Pio d’Emilia: in Cina non c’è panico per il Covid, ormai definito ufficialmente un’infuenza

L’emergenza Covid in Cina è stata sopravvalutata dall’Occidente. Lo sostiene il giornalista e yamatologo Pio d’Emilia, che  da oltre trent’anni vive e lavora in Asia. In una intervista a Libero sostiene infatti che “tutto quello che noi sentiamo della Cina possono essere speculazioni, come questi video che circolano on line di morti accatastati nei crematori”.…
31 Dicembre 2022
Covid Cina 2
Covid Cina 2

L’emergenza Covid in Cina è stata sopravvalutata dall’Occidente. Lo sostiene il giornalista e yamatologo Pio d’Emilia, che  da oltre trent’anni vive e lavora in Asia. In una intervista a Libero sostiene infatti che “tutto quello che noi sentiamo della Cina possono essere speculazioni, come questi video che circolano on line di morti accatastati nei crematori”.

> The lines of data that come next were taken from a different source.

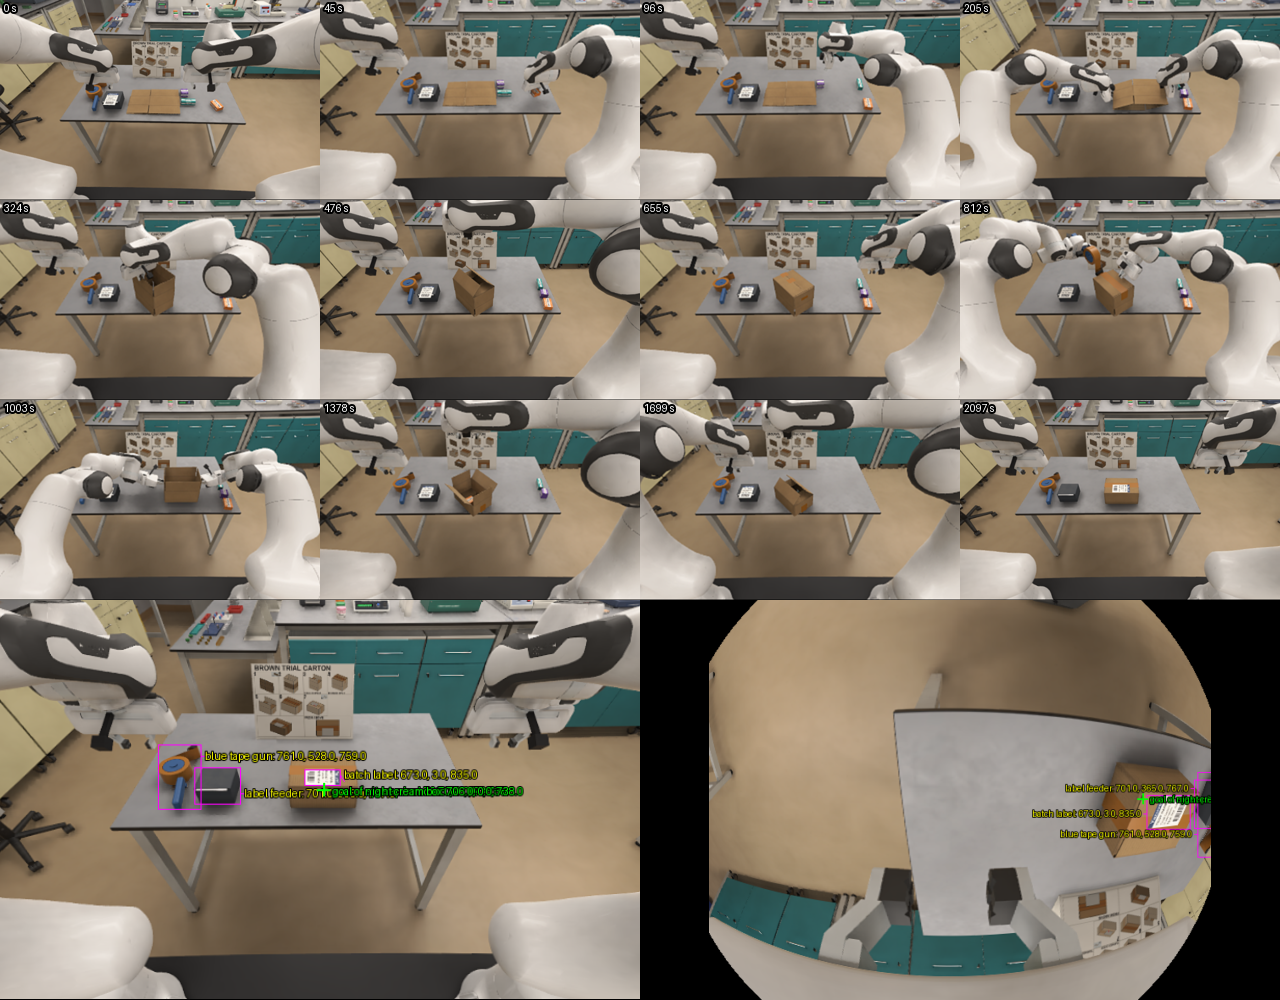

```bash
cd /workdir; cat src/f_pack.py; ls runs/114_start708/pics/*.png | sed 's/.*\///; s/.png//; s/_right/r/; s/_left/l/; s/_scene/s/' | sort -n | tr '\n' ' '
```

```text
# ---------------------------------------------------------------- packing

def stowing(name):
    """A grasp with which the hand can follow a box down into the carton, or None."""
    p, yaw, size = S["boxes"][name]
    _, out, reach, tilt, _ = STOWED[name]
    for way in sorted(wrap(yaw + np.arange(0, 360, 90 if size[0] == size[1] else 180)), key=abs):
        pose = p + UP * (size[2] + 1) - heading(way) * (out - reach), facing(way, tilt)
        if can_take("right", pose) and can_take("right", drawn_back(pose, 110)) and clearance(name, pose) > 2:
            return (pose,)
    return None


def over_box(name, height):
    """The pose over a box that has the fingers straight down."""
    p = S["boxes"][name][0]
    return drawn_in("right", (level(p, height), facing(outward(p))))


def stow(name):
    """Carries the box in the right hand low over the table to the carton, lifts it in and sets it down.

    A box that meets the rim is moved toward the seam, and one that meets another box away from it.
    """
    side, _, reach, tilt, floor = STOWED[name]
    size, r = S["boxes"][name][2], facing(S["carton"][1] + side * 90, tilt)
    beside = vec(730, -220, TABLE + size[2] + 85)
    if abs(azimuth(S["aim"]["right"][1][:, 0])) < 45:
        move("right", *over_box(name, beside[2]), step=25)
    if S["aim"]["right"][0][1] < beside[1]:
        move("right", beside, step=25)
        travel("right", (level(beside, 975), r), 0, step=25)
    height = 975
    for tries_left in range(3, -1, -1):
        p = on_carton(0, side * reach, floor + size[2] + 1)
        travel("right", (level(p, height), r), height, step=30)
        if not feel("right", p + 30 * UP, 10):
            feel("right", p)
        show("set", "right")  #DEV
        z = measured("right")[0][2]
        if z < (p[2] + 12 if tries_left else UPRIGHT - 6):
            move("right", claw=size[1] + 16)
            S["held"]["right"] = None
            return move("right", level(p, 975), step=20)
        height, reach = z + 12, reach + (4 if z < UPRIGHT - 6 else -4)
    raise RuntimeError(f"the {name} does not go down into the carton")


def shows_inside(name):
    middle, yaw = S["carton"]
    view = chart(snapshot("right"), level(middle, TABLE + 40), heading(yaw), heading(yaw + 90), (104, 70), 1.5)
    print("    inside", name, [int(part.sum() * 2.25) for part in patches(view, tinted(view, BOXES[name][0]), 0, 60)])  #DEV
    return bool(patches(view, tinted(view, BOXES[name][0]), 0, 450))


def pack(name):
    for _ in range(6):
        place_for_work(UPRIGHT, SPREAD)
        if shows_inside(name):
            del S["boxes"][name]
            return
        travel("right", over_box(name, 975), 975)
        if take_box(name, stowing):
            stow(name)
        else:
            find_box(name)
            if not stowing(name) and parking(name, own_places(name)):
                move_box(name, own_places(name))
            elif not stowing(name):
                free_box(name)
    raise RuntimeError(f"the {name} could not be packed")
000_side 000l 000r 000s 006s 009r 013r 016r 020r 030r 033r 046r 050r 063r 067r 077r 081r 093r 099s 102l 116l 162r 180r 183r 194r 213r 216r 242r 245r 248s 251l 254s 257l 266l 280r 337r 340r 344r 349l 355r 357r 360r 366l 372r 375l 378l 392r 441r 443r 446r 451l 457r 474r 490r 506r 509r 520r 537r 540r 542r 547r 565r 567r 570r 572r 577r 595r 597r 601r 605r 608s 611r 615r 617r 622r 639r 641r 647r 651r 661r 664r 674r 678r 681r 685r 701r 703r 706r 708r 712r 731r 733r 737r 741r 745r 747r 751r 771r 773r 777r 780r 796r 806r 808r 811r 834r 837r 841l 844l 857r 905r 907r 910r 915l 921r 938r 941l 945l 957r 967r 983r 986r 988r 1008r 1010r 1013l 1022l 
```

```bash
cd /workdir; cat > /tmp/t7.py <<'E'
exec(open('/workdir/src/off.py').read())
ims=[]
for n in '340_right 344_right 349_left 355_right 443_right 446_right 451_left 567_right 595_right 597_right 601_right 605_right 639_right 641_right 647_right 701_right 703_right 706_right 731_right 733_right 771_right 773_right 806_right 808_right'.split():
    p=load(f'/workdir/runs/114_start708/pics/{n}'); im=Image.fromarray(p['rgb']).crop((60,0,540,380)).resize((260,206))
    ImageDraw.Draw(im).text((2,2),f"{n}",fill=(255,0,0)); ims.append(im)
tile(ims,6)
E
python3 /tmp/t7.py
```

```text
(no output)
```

Pio d’Emilia: non hanno attrezzato le strutture sanitarie

Giustificate invece le critiche su come è stato affrontato il Covid. “In questi tre anni – afferma Pio d’Emilia – francamente Pechino poteva dedicarsi a rafforzare le sue strutture, come ha fatto anche la nostra Italietta. Doveva aumentare le terapie intensive, il personale, e non l’ha fatto. Ecco perché adesso c’è il collasso degli ospedali, ma ripeto, è un collasso dato da un’endemia. Ormai in Cina il Covid è anche ufficialmente definito un’influenza endemica».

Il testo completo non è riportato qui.